Educational gadgets to replace textbooks in 5-10 years, says UAE's biggest school group

Published
By Joseph George

UAE schools might totally dump printed textbooks in the near future, according to a senior official of the UAE's biggest private school group.

Dino Varkey, Group COO at Gems Education, believes that in the next five to ten years textbooks will become irrelevant as they will be replaced by the same resources in an online format.

The news comes even as Intel announced the launch of its student-only Android-based “Education Tablet” and Apple announced the expansion of its textbooks project.

Apple which has invested heavily in developing its iBooks platform to aid students and teachers alike have also announced its decision to start selling digital textbooks and expanded to more than 50 countries. Currently iBooks has more than 25,000 educational titles on the iPad.

Intel launched two new products - the new Intel Education Tablet and the Intel Classmate PC - as part of Intel Education Solutions, which includes devices, software, content, services and teacher professional development that the company says will work together to transform learning and teaching for student success.

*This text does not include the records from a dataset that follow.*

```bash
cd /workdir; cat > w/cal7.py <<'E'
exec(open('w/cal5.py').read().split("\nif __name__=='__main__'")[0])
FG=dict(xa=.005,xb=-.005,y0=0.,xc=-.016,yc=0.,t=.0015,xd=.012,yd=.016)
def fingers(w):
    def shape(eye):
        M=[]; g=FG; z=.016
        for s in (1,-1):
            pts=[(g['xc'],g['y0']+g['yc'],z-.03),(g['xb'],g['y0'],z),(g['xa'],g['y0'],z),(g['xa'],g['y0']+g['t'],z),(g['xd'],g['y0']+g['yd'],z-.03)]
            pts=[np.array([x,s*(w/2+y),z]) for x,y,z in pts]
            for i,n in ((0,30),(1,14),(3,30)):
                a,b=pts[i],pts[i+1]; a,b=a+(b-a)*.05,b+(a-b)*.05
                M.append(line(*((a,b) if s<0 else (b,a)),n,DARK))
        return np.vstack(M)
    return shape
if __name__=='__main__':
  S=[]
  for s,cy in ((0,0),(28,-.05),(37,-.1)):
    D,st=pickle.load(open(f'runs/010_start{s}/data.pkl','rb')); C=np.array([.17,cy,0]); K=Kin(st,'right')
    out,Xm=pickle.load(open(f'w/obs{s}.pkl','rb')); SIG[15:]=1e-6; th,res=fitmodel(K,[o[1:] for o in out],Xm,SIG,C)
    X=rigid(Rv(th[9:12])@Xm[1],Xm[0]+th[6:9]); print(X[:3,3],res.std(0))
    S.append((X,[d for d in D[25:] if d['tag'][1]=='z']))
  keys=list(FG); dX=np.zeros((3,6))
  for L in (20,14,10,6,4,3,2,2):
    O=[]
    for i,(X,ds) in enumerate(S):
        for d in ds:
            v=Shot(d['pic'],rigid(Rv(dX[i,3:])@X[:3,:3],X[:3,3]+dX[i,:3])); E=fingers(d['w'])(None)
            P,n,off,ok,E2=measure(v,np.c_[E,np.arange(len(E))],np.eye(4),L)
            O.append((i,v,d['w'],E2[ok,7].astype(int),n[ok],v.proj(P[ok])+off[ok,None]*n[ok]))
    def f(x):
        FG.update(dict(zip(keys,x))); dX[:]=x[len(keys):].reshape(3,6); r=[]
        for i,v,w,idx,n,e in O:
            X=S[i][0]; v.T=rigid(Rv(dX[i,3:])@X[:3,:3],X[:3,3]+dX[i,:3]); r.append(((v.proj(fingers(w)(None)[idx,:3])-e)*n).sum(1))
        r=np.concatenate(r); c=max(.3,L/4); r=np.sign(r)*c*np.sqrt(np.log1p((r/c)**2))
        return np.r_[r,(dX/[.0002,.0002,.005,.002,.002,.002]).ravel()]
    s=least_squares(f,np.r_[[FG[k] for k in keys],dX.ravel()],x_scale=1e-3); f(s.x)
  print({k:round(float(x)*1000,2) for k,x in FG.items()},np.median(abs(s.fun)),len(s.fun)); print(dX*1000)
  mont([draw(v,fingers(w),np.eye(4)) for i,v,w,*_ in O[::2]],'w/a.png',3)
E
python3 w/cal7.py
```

“What technology is able to do is provide the reach at an unprecedented scale and that’s where it has become very interesting,” says Varkey.

According to him, tablets have changed the way children are taught.

When asked if tablets had indeed replaced textbooks at Gems Schools in the UAE, he said: “We would love to reach to that point but at this point we deliver other people’s national curriculum. And the assessments and exams are still being decided by them. This is one of our constraints while trying to get rid of textbooks.”

While stating that although today’s classrooms have changed, he maintained that it still has not really changed to the extent that we believe it to have changed.

“Today, fundamentally around the world, education is being delivered the same as it was during the industrial revolution, whereas in every other part of the society or structure, things are changing at a much rapid way.”

He however added that the situation is changing fast and will eventually change.

“The idea of text books will become irrelevant soon. The big publishers will perhaps have the vested interests in making sure that textbooks are still produced. But it will be phased out in the developed markets and some parts of the developing markets.”

Education, he concluded, will no longer be defined by what happens at the school or university.